Last night I started teaching a new course at NYU, "Creating Ethnodrama: Theory & Practice." I've taught variations of this course under other titles in the past, but this new course represents an arrival of sorts. I've been working with interview data and field notes to create play scripts for over fifteen years now, and as I prepped the opening lecture for the course, I realized that it might be helpful for my students if I explained how I got there. Like literally what were the steps that lead me to this moment of standing in front of a room teaching a graduate course on this very specific style of work.
As I sorted through those steps and placed them onto slides, I was reminded of the moment, the spark of intrigue, that set me on this particular path. I was in drama school and had a graduate assistantship teaching three recitation sections of an introductory theatre course for non-majors. The professor for the course, Harley Erdman, included Fires in the Mirror on the course outline, and when we screened the teleplay version for the students, my mind proceeded to be blown. Who was this woman and what was she doing? How was she doing it? Why am I having such a strong reaction to what she's doing? How can I do what she's doing? That woman was, and still is, Anna Deavere Smith, and she continues to make things that move me, astound me, and reawaken my awareness about the world around me and how I'm moving through it.
Anna's work gave me the courage to make a play and share it with people. The first time I made a piece of interview theatre, it was with my performance partner, Kate Nugent, and we worked kind of in an homage to Anna. Neither of us had studied with her, but we had studied about her. Her work guided us through our own process. It was a humbling experience that illustrated just how hard it is to do what Anna Deavere Smith does, up on stage alone, bringing countless of portraits to life so that audiences gain an understanding of why people think, feel, and act the way they do about a particulate incident, experience, or current event.
I've gone on to create many pieces of interview theatre since that first piece with Kate, and I always begin with the company I'm working with by watching Fires in the Mirror. For my practice, it's the creation story, and I want people who work with me to know where our origins come from. Whose shoulders we're standing on as we attempt to answer a new question, shed light into a dim place, amplify the voices of the silenced. All of this because of Anna.
Two years ago I had the privilege of working with Anna at her workshop in San Francisco.

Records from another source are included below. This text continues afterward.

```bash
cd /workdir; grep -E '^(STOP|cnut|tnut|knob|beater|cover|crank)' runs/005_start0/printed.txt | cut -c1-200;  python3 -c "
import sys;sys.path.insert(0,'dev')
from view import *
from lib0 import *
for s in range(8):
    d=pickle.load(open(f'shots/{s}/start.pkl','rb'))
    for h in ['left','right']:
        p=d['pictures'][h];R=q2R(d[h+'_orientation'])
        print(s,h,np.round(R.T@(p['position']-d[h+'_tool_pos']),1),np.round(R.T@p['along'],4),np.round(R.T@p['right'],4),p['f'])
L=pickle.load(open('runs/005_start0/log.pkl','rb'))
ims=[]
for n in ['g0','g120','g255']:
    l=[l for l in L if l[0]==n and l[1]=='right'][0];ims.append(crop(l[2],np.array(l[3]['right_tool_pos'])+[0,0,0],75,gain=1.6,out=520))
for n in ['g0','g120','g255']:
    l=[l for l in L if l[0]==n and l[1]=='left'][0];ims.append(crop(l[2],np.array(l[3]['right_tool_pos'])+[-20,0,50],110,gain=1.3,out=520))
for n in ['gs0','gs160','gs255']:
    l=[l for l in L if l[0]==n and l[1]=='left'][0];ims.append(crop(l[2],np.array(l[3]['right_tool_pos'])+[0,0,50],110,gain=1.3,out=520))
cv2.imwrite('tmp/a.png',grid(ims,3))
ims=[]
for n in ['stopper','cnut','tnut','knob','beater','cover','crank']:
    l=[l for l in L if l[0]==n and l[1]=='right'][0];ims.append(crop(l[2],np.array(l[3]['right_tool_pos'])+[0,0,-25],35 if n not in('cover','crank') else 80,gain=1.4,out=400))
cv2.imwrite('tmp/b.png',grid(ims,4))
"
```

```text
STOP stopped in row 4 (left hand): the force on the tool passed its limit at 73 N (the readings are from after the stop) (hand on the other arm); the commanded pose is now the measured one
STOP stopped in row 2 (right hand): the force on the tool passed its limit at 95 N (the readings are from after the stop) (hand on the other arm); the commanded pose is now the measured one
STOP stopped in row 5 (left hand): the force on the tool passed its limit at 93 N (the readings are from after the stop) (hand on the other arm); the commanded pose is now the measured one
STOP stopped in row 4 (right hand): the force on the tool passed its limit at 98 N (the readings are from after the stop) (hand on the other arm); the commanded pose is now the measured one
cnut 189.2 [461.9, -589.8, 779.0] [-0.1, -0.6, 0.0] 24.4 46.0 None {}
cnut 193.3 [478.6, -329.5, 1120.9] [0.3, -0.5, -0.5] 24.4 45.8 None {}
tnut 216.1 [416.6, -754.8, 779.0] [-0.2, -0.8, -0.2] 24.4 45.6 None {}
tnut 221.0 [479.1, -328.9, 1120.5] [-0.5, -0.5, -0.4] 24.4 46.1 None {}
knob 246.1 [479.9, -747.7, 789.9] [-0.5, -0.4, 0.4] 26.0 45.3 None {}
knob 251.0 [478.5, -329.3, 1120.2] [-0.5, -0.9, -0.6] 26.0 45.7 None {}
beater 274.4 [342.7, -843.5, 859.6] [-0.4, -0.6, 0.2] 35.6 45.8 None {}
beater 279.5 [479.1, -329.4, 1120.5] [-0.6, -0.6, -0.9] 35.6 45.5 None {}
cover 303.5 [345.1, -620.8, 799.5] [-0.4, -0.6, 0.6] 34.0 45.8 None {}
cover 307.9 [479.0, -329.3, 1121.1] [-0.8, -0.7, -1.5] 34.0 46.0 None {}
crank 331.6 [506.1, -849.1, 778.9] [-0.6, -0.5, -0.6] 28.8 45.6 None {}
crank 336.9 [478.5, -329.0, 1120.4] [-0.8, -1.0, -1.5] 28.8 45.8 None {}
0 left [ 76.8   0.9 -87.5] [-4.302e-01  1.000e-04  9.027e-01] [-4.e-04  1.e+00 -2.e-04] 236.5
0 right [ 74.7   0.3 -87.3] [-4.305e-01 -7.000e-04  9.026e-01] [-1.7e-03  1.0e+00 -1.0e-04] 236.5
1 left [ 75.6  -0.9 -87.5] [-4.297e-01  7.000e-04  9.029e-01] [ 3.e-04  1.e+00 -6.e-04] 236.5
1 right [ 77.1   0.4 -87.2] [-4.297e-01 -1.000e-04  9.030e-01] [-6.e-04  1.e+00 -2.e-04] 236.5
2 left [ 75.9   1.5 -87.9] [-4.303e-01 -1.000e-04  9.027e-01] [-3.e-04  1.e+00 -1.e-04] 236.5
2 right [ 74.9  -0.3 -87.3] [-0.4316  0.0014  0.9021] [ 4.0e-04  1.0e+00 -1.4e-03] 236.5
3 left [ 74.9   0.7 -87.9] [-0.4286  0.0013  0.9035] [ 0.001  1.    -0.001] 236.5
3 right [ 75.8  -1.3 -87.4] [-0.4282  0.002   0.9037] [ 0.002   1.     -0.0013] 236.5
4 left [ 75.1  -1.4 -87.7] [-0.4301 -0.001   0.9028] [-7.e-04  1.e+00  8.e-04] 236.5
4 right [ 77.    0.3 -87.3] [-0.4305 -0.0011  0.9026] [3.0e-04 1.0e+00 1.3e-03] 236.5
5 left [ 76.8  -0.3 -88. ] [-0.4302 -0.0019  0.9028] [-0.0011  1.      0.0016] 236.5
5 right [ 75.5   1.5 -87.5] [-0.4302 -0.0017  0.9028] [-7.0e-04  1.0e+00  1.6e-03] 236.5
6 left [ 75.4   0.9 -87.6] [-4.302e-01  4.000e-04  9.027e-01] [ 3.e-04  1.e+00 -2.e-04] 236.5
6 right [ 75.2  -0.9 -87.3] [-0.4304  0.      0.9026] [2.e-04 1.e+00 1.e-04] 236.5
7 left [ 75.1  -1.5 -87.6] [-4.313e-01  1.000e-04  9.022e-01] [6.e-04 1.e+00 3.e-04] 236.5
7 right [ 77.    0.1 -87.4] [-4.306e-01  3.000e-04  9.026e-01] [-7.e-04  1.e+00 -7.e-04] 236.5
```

Again, I was humbled to witness her at work with others, shaken awake to consider who I am as an artist, and transformed by knowing that Anna continues to push herself harder than anyone I've ever worked with. Her newest work, The Pipeline Project, "examines the lack of opportunity and resources for many young people living in poverty, and how these circumstances often lead them into the criminal justice system." Anna is shining light where it needs to be shined, and she fearlessly looks at what she discovers and helps audiences to do the same.
Because of what she has meant to my own growth and development as an artist and educator, because she works relentlessly to achieve social change around topics that many people fear and avoid, and because she finds a way to maintain her sense of humor while she's doing it, Anna Deavere Smith is the artist I admire for this week.